可无论如何,若是没有遇见《人生哲思录》,我恐怕就压着头,上浮三寸,却又立即下沉五寸。这样一来一回,自己就将沉入海底了。在这个时候,大概念还是有用的。

就在前天,我看完了《活着》。这本书是向别人借来的,翻到最后,一张褪了色的收据掉了出来。上面除了条纹码,还有一些依稀看得清楚的数字。04292014-11-2822:21:3857.00。它已经过了六年的岁月,我有感而发,将其记录在了随机本上:收据褪了色,我只认得清还留有数字的部分。也许再过些时日,数字也认不清了。于是我将这张收据记录下来,赋予其新的生命。这生命,不再是属于收银员的,也不再只是属于其拥有者的。我将其镌刻在脑海中,与这新生命共同生存下去。
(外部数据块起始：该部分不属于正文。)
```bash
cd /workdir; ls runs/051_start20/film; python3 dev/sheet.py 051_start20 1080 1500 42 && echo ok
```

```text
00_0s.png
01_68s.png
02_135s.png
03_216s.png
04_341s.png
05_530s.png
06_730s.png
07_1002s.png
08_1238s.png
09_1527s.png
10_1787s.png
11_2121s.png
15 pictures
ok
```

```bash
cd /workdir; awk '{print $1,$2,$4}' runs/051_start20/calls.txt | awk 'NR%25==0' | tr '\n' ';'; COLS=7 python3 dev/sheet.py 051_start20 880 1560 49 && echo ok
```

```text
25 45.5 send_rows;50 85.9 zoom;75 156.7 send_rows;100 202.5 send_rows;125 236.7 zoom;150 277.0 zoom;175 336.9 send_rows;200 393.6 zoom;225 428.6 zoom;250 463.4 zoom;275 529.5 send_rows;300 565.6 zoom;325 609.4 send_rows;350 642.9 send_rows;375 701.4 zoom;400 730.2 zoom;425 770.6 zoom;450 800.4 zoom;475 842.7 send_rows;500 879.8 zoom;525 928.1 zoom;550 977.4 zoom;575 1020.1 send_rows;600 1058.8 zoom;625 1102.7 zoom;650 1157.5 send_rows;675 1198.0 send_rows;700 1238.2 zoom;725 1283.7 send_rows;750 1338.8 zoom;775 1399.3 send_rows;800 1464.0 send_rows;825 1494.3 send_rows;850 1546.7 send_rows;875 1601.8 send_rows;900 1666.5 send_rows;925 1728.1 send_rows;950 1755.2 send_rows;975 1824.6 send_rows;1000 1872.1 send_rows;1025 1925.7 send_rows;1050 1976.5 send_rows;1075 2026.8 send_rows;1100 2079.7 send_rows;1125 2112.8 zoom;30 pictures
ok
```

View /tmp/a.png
因孤独难忍所以有感而发,结果到了最后还是从但丁的地狱中逃了出来。我不知我身处天堂,亦或是地狱门前,反正我是逃出来了。不,或许也并非如此。我是将地狱的砖一个一个卸下来砌成了桥,才得以跨过面前的这道鸿沟的。我并不是落荒而逃,而是堂堂正正地走出来的。我没有篡改记忆,偏移情绪,而是两眼直勾勾地看向我的孤独。这前半部分,是我被吓的手足无措,嘴里骂骂咧咧。后半部分便是如我所讲的一般,砌了桥信步走出来的。

我右手拉着孤独的手,推开门,左手牵起爱的手,缓步走向生命的尽头。一路已踏遍了荆棘地,剩下的便是一花、一木、一河流。




心灵居酒屋
破旧的收音机中传出轻缓的钢琴曲,昏暗的灯光穿透酒杯,折射于心灵中。缓缓的,思绪随着血液,顺着呼吸,进入了未开拓的新世界...在此,它与弗洛伊德会面,同阿德勒交谈,与米勒辩论,和马斯洛共同实践...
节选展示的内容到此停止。